Dry-column Flash Chromatography

Read Padias, p. 174-181 to learn about column chromatography. You might also want to skim the sections that describe some other closely related techniques: flash chromatography, HPLC, and supercritical fluid chromatography.

Dry-column flash chromatography is related to column chromatography, but it differs in many important respects: the experimental apparatus, how we prepare the column, how we load the column, and how we run the column. (Is there anything left?) The dry-column flash method is much faster and more effective than the simple column method, and it is cheaper and safer than (but not as effective as) the widely practiced flash method.

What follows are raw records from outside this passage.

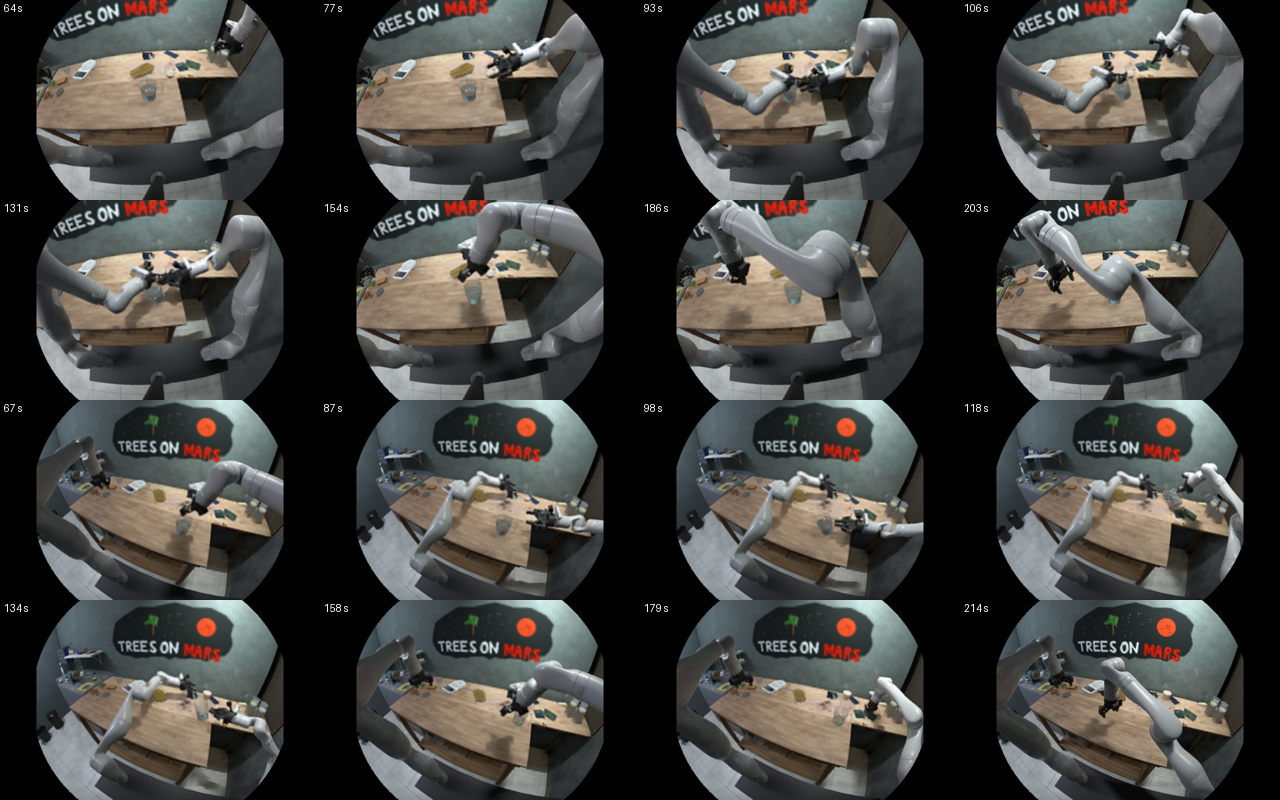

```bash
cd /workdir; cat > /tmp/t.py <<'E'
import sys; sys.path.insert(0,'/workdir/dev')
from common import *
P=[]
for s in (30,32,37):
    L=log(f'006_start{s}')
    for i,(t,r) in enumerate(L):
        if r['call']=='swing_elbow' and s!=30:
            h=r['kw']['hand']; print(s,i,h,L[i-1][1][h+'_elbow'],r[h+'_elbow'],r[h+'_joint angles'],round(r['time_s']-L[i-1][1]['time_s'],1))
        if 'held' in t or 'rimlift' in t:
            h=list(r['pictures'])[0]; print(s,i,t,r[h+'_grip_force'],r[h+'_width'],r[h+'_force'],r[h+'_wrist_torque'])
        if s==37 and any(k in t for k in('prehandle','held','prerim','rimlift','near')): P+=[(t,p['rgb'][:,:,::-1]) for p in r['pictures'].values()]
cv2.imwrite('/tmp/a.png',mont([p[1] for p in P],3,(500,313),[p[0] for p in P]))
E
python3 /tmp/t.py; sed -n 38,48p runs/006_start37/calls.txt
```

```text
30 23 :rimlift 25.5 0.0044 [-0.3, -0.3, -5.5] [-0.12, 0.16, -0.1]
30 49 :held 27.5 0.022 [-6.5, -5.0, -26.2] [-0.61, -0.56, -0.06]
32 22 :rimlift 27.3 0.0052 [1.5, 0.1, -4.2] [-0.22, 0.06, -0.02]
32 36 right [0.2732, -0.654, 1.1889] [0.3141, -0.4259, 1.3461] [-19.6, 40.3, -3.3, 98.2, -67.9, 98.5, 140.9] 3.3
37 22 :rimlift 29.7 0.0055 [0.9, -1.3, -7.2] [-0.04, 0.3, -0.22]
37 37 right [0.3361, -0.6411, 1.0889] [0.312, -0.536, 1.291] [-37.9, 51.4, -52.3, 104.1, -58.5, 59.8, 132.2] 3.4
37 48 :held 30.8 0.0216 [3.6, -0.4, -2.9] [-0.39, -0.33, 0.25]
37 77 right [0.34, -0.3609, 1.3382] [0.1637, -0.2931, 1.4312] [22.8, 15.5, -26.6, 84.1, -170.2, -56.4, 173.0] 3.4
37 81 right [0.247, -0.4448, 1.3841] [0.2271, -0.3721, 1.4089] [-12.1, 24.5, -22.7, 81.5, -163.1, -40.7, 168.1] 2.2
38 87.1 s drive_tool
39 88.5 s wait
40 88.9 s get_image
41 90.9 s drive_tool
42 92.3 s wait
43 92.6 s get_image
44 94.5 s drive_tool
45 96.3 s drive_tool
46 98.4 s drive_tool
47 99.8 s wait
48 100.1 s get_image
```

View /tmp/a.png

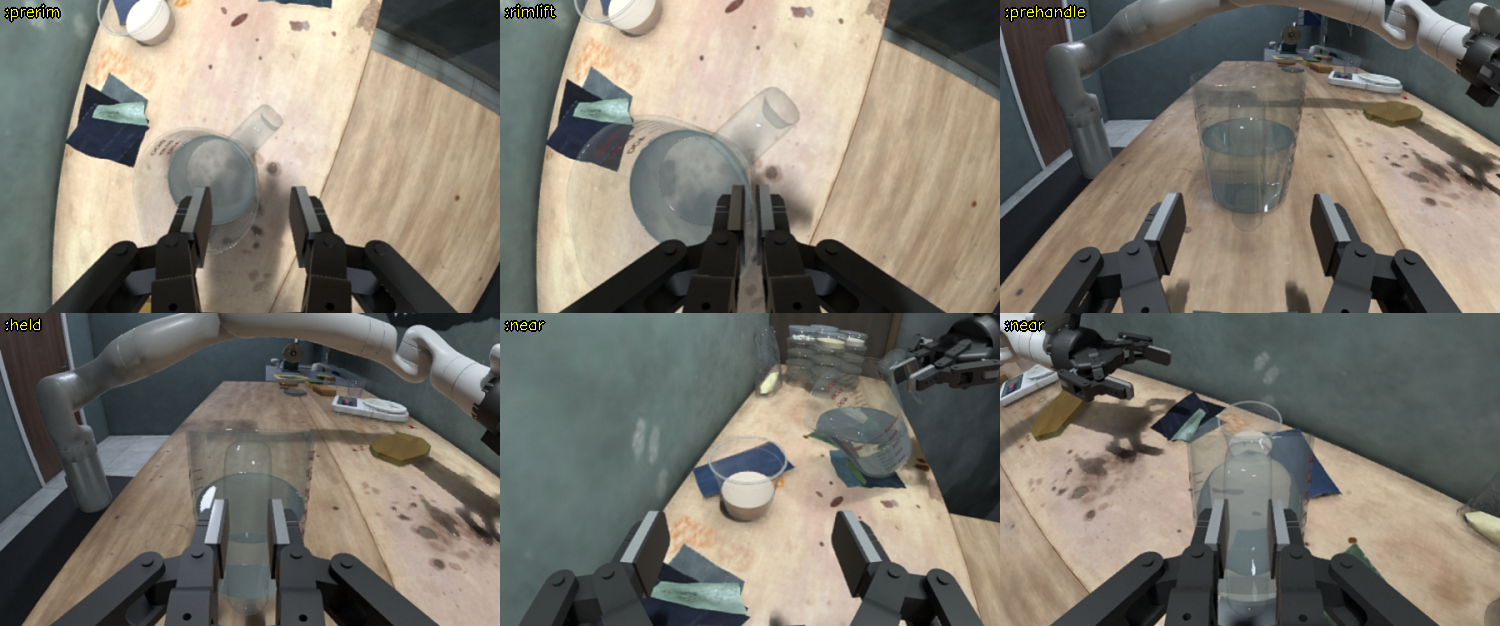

The defining feature of the dry-column flash method is that suction is used to drain the “column” dry between fractions. The following description is adapted from two sources: L. M. Harwood, Aldrichimica Acta, 18, 25 (1985) and J. T. Sharp, I. Gosney, A. G. Rowley, “Practical Organic Chemistry”, Chapman and Hall, 1989, pg. 160-163. It has also been described in A.J. Shusterman, P.G. McDougal, A. Glasfeld, Journal of Chemical Education, 74, 1222 (1997) (DOI 10.1021/ed074p1222). Students and teachers who would like to use this technique to separate other mixtures (and use this technique on a different scale) should consult one of these other sources for more general instructions.

Briefly, dry-column flash chromatography requires you to set up a sintered glass funnel as if for a vacuum filtration (see below) and pack dry TLC-grade silica gel into the funnel.

Click on image for larger image
ry_col

The combination of funnel and silica gel is referred to as a “column”. You apply your sample mixture to the top of the column, and pass solvent mixtures of gradually increasing polarity, one at a time, through the column while you apply suction. The solvent is collected in a test tube (located inside the filter flask) and the size of the test tube dictates how much solvent you pass through the column.

The contents of each solvent “fraction” is then analyzed by TLC to determine its contents, and the fraction is worked up as deemed appropriate.